The reason the application is suspending at 30 seconds is because in the implementation for this code you are still using the DispatchQueue.mainQueue, which is most likely mapping to the main thread (they are different things) which when the application is in the background, it is suspended. The suspension is not always 30 seconds, but rather can be determined by the system and its performance mode. If they are in the low battery mode, it might be shorted, or lengthened out it the CPU is throttled on older devices. The only way you are able to maintain something in the background is by starting the background task, then doing that task on a background queue, and then completing correctly ending that task, to extend beyond that background thread, but you must have started the registered task before you were moved into the background. You cannot use it to keep the application on indefinitely. You can ask for an extension on the time, but you may not receive it.
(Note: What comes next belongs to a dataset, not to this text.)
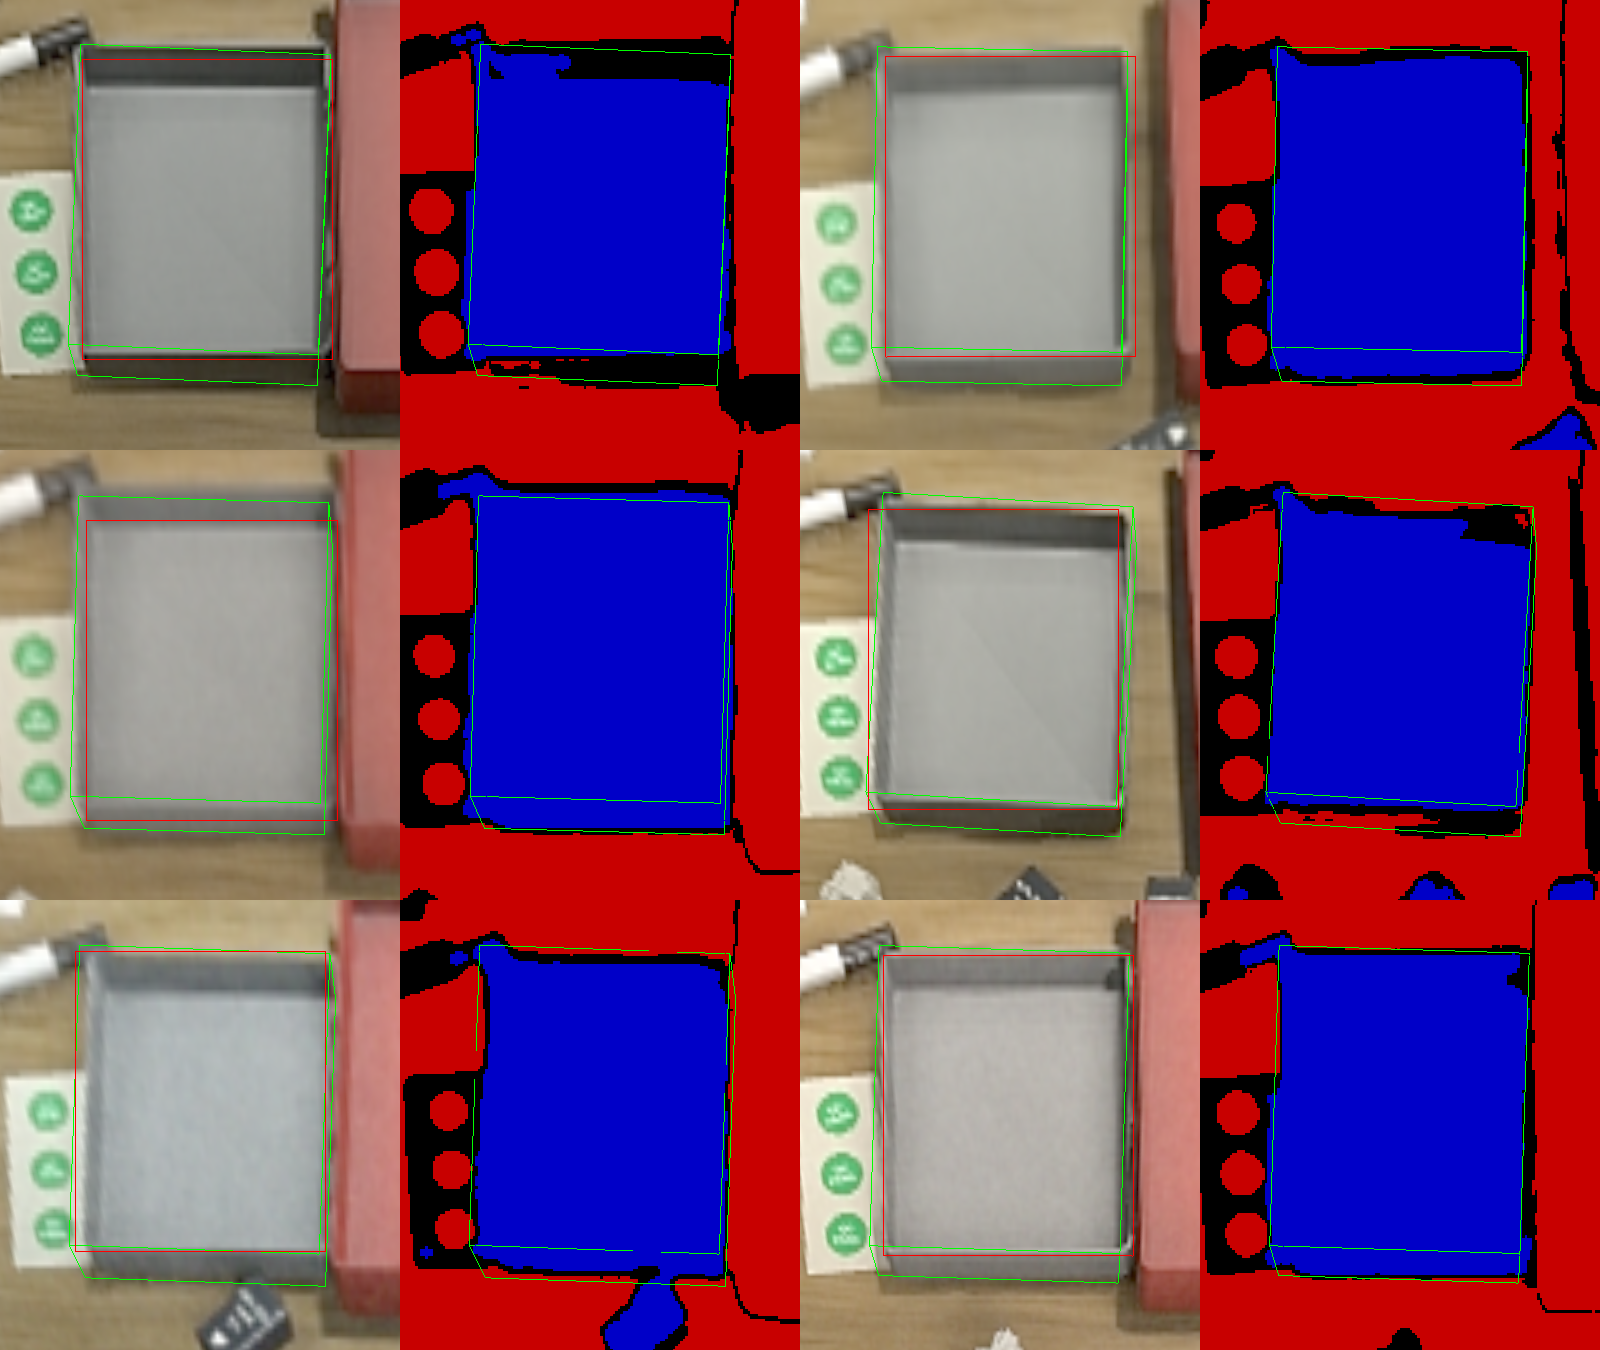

The purpose is not to run a timer, but rather finish a critical process before you thread is suspended, like a file io write, a network request, or a database write. It best practice to initiate the background task, keep that pointer, do the time intensive operation, like file IO and then compete the task. you are saying, hey, i may need to run longer, i will let you know when i'm done, and when done, you state your done, and it will give to a bit longer than the normal time, but not on the main thread, rather a background thread (you should not do file I/O or network requests on the main thread, and most top level async libraries already do this.
By virtue of how react native works, the JS thread (which is not main thread) will call down to the Native module on a different thread (unless you specify you need main thread, which unless you are doing UI in a component updates, or accessing UIView UIKit apis, you should not). otherwise you are using a non main thread background thread managed through gcd. you can schedule on the background thread by doing a GCD dispatch to the background qos. When this code on ios is scheduling in the future using gcd on the main queue, it is going to most likely run on the main thread, so depending on the interval, it will inject an async block operation on the main thread that would also be alongside any UI animation. when it runs that it going to emit an event back into the JS environment on the JS thread to be handled by a react listener. So this code is doing a lot of thread hoping. Since the main thread is being suspended, and your task is schedule most likely on that thread, you are being suspended at 30 seconds.
@robertbarclay thank you for a very detailed explanation. I am working on an app and it requires some background functionality and this is really important in our case (Reason: we need to call an API every 1-3 minutes just to let the server know the user is logged in; otherwise the server will kill user session. It is not the best way to handle it but it is a third party server and we have no way to control the server functionality.).
As of your knowledge what you recommend to keep the application alive in background to run just for few milliseconds to call API after every 1-3 minutes? remember it is not long processing a very quick short API call and read the response and schedule the next call after a minute or so.
If you can please provide some help with this I will really appreciate it.
Thanks
Does anyone found solution for this
Also facing that issue. Once the app was moved to BG, approximately after 30 seconds the callback stops from being triggered.
same issue here +1
@ocetnik Do you have any idea why this is happening? Please help us to resolve this issue Thanks
I'm facing the same issue, after around 15 seconds it stops working! Any advice, please?
The same problem!
Same issue timer is paused after 30 secs in iOS when in background and continues again from there when in foreground. Any soln available???
same issue, any update on this?
Anybody with solution?? I also put question On Stackoverflow.
Any solution for this problem?
Hi @HyopeR If you want to use the background service to get user location, I'll advise you to go with Expo https://docs.expo.io/versions/latest/sdk/location/
+1, why we don't have solution and close this?